6. The fact that the cell is 32bit in width,
it doesn't mean that the DDR technology must communicate at 32bit! (That's why it needs 2 ICs in order to achieve the 64bit number!
On the contrary, the DDR tech (STANDARD TYPE) can communicate "
efficiently" only at 64bit or multiples of 64bit!
I mean that the width of the cell
doesn't necessarely mean that the communication bandwidth automatically is the same!
It can be anything multiply of the cell width!
In the case of
DDR tech the
communication number standard is 64bit at the time! (the data being transferred 64 bits at a time
always)
That's why we never saw before 48bit types of memory bandwidth in GPUs!

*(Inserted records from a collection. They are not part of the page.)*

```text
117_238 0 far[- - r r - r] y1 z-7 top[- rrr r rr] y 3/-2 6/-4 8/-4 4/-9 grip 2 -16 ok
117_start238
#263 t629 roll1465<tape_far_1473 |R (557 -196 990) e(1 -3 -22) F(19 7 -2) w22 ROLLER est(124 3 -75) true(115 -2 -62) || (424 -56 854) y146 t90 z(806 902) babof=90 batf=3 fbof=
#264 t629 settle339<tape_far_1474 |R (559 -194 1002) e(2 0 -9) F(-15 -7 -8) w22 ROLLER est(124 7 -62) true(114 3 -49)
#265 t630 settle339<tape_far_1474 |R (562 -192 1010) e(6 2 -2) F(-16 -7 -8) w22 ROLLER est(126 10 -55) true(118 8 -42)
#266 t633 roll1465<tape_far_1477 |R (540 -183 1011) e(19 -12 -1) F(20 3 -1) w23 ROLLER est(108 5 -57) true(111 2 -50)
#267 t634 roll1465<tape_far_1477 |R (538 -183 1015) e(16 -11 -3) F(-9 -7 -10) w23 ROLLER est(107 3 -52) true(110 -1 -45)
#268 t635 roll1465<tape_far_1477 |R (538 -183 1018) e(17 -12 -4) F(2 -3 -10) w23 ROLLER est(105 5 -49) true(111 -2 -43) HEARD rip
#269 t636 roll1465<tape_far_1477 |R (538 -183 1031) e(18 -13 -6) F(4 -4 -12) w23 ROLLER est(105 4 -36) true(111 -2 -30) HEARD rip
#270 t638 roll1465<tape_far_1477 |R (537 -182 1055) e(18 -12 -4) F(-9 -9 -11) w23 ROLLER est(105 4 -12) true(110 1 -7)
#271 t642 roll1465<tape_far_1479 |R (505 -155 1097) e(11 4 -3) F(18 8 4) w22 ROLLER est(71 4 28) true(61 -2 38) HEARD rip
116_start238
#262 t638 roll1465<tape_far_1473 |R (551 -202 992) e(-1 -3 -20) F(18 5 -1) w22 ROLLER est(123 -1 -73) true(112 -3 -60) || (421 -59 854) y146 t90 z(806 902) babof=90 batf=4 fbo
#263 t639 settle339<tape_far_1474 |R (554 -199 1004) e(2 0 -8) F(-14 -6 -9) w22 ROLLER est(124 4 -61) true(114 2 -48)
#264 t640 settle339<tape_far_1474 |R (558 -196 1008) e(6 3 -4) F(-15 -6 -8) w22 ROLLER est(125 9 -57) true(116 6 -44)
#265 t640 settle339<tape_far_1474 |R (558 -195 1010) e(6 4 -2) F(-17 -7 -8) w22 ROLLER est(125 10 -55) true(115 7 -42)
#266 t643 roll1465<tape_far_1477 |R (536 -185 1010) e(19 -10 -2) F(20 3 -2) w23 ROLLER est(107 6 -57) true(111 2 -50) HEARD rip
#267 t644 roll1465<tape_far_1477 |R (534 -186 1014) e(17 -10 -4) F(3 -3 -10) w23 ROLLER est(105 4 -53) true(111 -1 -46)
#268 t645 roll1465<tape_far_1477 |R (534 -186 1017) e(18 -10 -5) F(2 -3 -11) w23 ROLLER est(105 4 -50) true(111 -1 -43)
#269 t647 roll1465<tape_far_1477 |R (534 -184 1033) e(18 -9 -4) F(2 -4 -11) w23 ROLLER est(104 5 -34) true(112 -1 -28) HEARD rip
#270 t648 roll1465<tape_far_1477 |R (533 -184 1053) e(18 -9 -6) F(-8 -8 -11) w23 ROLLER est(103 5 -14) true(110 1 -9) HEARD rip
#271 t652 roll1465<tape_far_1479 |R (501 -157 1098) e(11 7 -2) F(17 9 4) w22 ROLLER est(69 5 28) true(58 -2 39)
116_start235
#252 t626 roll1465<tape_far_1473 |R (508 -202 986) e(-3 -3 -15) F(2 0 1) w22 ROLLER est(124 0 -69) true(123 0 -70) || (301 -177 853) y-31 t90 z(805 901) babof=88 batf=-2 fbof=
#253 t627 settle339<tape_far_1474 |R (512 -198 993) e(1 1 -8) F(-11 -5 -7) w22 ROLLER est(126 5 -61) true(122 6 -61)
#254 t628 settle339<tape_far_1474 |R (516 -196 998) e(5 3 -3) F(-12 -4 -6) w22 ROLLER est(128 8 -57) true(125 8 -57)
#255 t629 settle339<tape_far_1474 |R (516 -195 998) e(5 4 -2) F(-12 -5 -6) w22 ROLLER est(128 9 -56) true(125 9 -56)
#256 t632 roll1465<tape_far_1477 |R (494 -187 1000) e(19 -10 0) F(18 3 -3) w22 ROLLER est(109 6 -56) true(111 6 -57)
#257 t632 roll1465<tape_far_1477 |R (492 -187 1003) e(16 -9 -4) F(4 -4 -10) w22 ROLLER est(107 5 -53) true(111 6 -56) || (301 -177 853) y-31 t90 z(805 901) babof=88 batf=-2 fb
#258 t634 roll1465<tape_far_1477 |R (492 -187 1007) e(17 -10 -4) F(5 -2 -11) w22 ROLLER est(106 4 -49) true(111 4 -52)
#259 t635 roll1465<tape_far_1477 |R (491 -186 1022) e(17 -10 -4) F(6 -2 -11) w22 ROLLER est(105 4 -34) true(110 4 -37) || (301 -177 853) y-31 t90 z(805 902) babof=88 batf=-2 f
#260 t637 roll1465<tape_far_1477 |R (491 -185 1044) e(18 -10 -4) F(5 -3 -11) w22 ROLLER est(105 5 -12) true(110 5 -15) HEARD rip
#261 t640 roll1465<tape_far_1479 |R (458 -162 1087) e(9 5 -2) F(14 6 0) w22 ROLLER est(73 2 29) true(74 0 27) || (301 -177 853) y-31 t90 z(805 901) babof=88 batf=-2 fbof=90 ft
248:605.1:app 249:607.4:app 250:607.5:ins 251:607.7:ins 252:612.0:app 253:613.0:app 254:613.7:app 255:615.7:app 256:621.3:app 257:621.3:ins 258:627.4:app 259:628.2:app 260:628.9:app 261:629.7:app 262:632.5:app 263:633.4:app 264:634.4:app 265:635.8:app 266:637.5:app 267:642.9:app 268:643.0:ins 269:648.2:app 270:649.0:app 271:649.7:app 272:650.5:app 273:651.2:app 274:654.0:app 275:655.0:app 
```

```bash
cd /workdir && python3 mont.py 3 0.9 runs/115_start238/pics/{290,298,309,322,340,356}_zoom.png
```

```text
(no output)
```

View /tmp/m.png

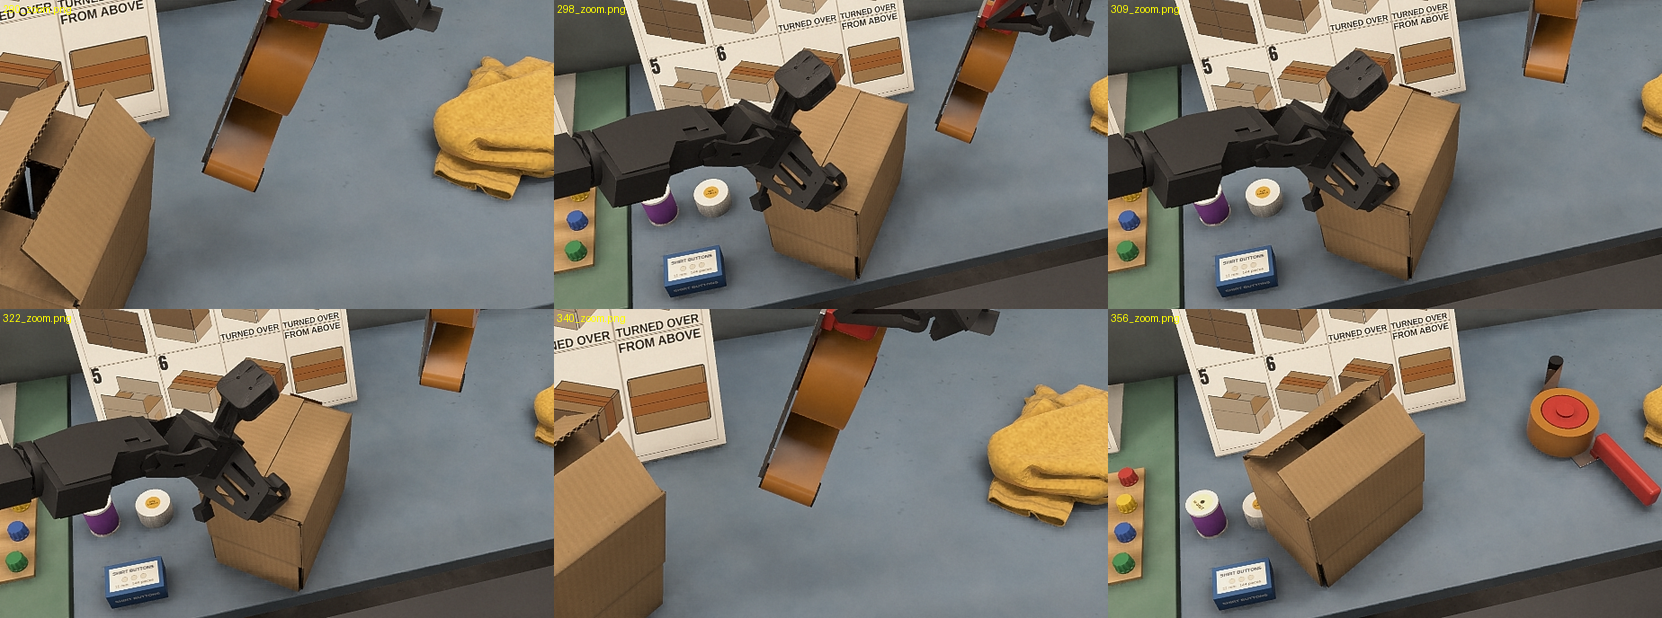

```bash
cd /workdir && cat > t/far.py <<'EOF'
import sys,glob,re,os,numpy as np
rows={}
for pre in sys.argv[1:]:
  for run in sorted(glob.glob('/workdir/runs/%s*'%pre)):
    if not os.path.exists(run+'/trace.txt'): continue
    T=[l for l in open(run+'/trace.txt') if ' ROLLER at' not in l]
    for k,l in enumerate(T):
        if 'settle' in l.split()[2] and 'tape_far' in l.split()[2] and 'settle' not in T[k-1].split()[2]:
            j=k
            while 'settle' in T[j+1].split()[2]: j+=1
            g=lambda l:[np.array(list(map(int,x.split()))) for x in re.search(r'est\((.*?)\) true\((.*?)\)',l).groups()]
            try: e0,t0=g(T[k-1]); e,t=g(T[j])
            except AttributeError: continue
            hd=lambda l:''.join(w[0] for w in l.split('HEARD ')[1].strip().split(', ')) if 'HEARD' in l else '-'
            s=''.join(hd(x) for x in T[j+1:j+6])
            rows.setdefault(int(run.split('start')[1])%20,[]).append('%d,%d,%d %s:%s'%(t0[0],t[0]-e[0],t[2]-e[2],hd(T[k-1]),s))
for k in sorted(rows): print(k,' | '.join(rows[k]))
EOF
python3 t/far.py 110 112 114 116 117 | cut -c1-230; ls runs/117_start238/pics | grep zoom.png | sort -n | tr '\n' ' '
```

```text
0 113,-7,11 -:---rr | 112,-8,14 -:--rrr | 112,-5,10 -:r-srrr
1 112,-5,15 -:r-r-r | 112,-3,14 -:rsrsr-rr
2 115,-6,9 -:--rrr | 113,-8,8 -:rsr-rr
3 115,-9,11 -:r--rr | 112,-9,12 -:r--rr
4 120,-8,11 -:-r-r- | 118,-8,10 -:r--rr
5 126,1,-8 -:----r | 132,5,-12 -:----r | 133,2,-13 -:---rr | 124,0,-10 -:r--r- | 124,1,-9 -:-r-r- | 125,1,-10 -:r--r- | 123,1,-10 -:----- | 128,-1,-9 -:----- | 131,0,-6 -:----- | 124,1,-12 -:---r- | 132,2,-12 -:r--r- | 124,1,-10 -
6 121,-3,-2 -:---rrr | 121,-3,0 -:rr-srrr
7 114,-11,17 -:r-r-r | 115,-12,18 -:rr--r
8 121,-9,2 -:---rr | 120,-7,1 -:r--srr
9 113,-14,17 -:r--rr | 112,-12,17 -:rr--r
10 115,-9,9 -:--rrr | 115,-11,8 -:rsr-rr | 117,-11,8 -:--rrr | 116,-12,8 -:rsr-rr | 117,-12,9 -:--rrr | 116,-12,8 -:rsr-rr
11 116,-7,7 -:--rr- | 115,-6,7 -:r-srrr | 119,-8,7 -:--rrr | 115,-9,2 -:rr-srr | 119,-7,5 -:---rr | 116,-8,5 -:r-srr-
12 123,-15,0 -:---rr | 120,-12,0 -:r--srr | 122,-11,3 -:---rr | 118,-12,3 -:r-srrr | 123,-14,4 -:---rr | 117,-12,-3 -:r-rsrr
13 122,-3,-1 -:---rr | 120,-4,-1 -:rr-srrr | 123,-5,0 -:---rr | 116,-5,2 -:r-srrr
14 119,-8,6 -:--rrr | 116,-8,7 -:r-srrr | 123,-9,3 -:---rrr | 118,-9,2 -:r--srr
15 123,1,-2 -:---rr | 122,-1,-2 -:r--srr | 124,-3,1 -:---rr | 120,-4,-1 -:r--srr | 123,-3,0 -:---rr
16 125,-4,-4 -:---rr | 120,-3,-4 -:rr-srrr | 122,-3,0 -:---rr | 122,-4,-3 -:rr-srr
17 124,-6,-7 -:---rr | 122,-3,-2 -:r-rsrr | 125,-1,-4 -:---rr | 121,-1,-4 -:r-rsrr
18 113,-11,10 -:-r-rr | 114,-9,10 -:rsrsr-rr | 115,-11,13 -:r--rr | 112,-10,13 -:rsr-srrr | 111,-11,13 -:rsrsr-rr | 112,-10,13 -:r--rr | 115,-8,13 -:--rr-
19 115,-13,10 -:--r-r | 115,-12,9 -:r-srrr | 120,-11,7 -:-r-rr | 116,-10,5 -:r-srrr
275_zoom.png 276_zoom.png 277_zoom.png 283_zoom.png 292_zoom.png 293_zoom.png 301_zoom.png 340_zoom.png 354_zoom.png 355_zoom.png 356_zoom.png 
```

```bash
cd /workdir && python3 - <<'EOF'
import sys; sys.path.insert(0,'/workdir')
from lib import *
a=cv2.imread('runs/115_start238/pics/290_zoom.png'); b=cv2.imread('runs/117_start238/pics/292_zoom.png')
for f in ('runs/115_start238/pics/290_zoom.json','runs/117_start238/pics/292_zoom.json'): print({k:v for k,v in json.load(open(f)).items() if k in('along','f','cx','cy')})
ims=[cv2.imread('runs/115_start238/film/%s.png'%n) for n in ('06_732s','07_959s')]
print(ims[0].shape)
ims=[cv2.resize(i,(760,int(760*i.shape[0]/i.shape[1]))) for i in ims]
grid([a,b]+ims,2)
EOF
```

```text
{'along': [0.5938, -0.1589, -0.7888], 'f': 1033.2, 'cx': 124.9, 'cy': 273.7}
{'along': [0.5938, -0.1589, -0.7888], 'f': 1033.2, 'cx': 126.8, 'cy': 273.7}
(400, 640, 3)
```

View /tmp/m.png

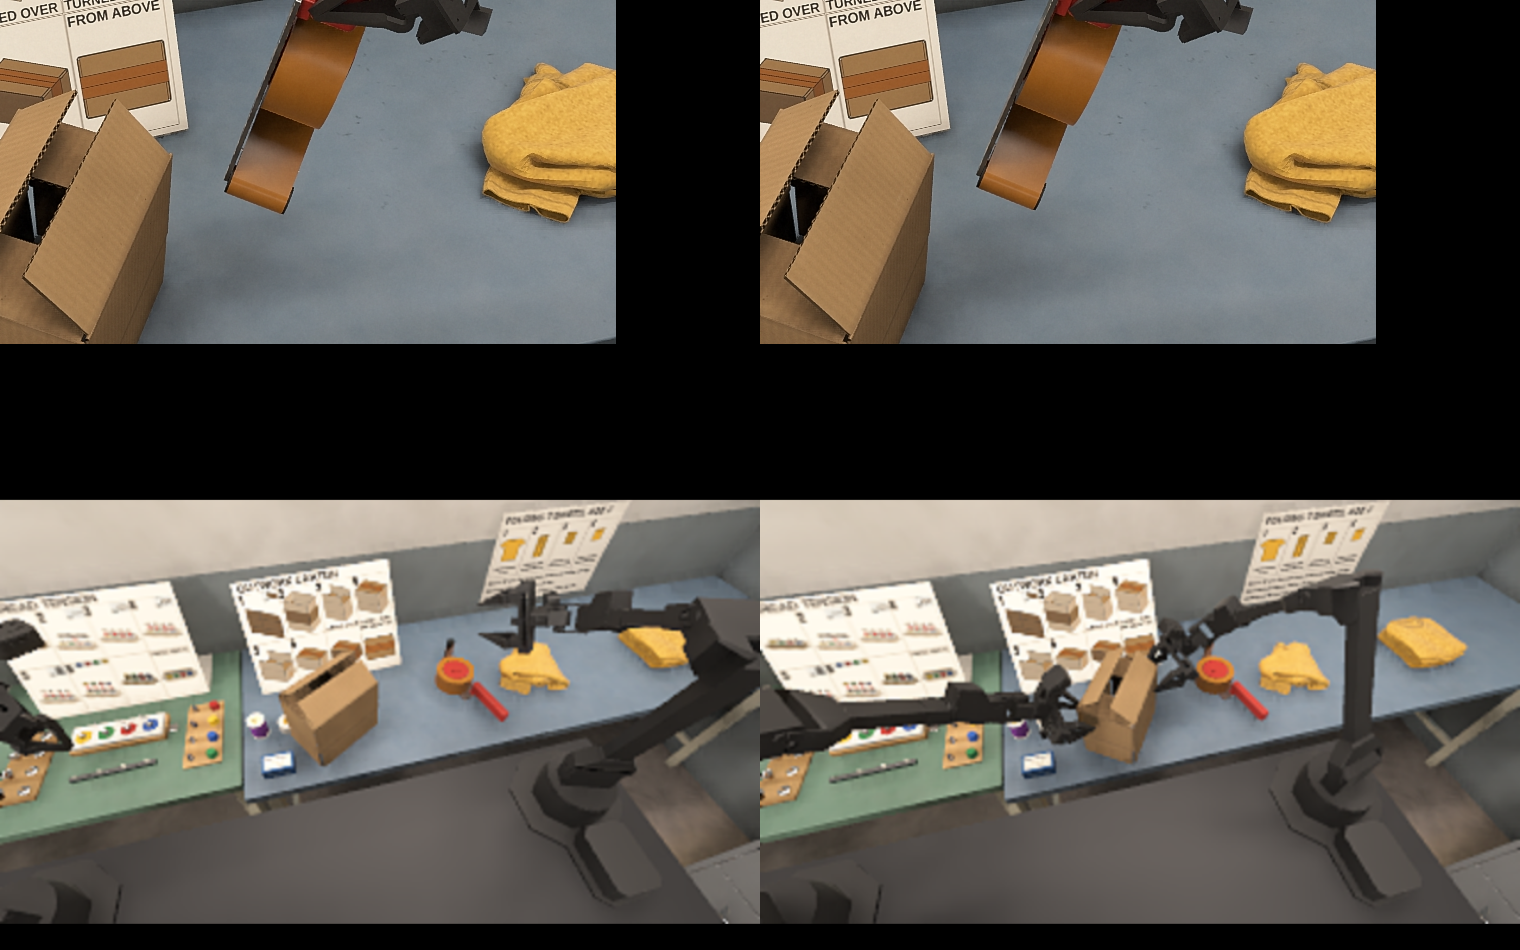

At least that is my "point of view"!
But like i said before, since i don't have a technology backround and since you are an Engineer, probably i am wrong!
In this case again,
the possibilities the 48bit scenario to happen is next to zero!
Because, like you said the 48bit scenario will need
3 or 6 chips!
The 64bit needs just 1 or 2 chips, this 48bit scenario will add the cost certainly,
which is not a good thing since we are talking for below 50$ GPUs!
Also since the 4350 is already bandwidth limited at 64bit, I can imagine that the 4350 will be even more bandwidth limited at 48bit,
so what this mean for a future much faster DX11 architecture?
It means that the "5350" will be extremely bandwidth limited!
Imagine the scenario (worst case) that the "5350" will have 8 ROPs instead of the 4 ROPs of 4350!
Anyway, we will see at the launch date.